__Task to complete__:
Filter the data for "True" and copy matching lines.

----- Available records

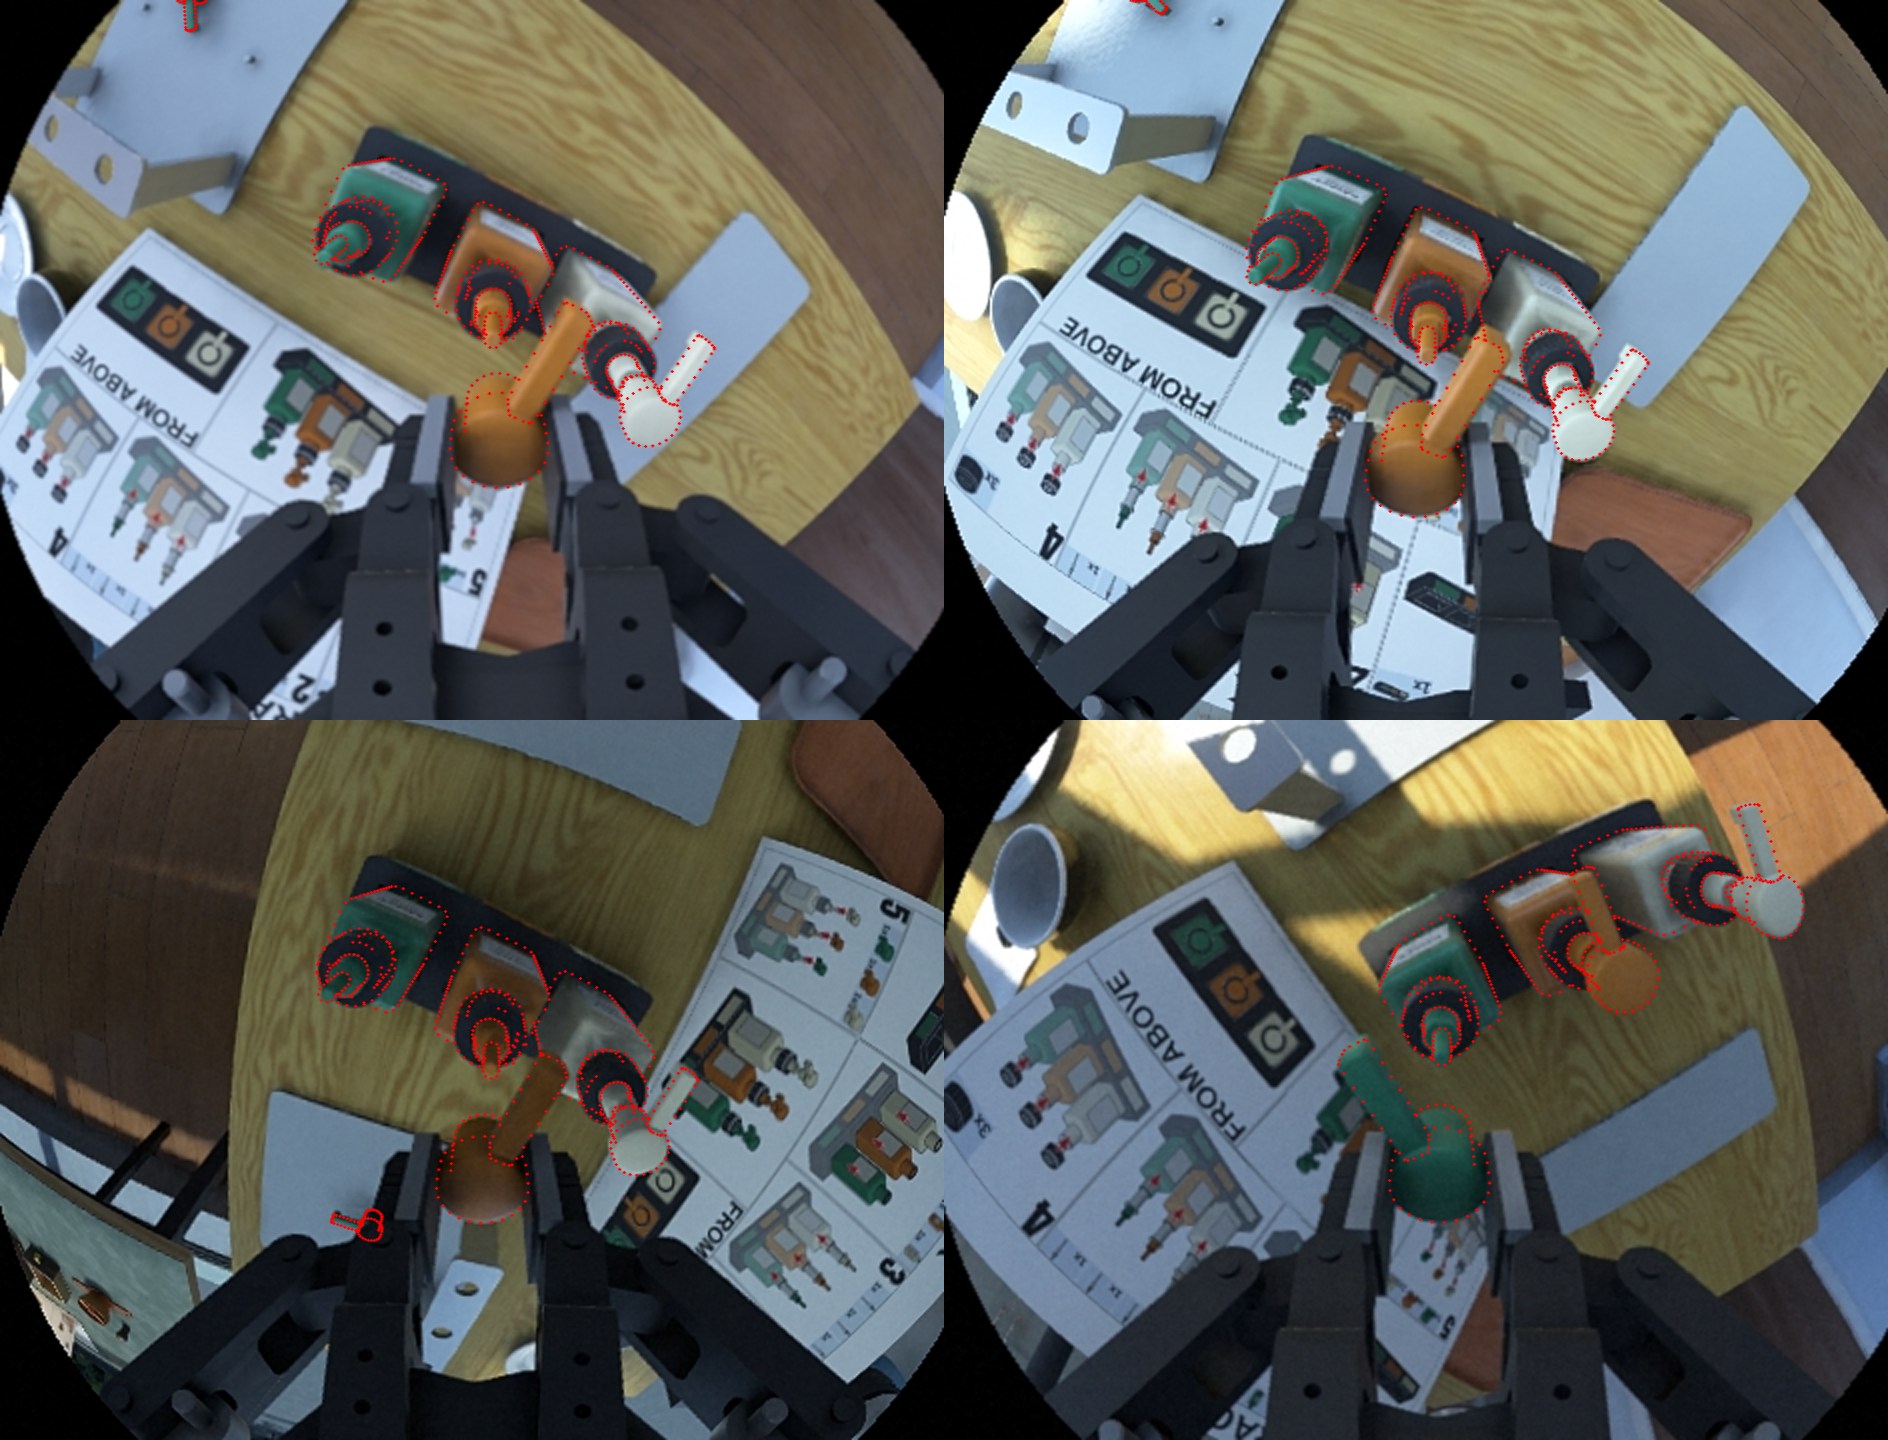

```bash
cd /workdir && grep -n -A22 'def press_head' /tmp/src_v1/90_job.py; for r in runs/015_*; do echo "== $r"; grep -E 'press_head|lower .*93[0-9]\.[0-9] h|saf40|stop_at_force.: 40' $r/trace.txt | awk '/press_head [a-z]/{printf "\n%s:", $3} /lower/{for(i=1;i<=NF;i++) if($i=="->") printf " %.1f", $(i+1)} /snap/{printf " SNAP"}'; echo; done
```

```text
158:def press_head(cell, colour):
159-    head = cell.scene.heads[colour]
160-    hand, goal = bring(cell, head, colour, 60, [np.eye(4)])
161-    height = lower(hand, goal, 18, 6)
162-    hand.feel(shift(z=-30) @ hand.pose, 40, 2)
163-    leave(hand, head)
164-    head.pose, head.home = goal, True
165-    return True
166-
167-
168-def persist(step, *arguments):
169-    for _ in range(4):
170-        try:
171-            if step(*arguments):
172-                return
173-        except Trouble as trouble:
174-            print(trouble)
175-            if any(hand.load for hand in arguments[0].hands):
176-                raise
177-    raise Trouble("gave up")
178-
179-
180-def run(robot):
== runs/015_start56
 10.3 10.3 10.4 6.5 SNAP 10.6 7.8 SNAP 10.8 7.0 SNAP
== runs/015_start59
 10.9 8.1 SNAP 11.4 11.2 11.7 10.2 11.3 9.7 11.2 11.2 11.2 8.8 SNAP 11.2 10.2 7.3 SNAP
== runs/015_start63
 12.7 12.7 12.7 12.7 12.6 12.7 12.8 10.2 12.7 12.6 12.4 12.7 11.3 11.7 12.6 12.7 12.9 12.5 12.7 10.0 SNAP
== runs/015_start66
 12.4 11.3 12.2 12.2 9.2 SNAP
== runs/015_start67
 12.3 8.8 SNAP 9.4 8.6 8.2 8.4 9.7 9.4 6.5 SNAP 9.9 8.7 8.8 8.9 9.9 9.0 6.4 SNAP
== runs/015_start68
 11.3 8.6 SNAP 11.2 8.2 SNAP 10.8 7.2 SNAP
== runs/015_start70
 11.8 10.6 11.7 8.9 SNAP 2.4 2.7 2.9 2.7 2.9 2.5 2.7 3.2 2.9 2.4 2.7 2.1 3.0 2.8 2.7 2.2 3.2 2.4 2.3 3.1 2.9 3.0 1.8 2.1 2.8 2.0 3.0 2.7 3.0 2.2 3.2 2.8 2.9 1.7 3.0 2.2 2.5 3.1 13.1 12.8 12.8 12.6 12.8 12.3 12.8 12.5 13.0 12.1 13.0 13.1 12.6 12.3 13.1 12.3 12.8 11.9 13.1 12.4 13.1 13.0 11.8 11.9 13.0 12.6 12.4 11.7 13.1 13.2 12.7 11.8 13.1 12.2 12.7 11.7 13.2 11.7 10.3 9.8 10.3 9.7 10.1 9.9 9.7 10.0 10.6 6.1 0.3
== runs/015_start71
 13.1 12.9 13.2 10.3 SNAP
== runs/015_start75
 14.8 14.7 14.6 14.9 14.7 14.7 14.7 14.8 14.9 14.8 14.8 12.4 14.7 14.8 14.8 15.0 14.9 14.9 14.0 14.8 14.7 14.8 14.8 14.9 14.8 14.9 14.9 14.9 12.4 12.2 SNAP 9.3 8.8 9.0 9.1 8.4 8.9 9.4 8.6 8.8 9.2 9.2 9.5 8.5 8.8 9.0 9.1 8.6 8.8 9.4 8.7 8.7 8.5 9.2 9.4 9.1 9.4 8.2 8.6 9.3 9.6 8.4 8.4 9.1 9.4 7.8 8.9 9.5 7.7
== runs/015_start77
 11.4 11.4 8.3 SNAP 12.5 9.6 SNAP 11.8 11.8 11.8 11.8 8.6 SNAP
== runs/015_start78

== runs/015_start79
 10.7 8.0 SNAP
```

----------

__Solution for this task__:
164-    head.pose, head.home = goal, True
165-    return True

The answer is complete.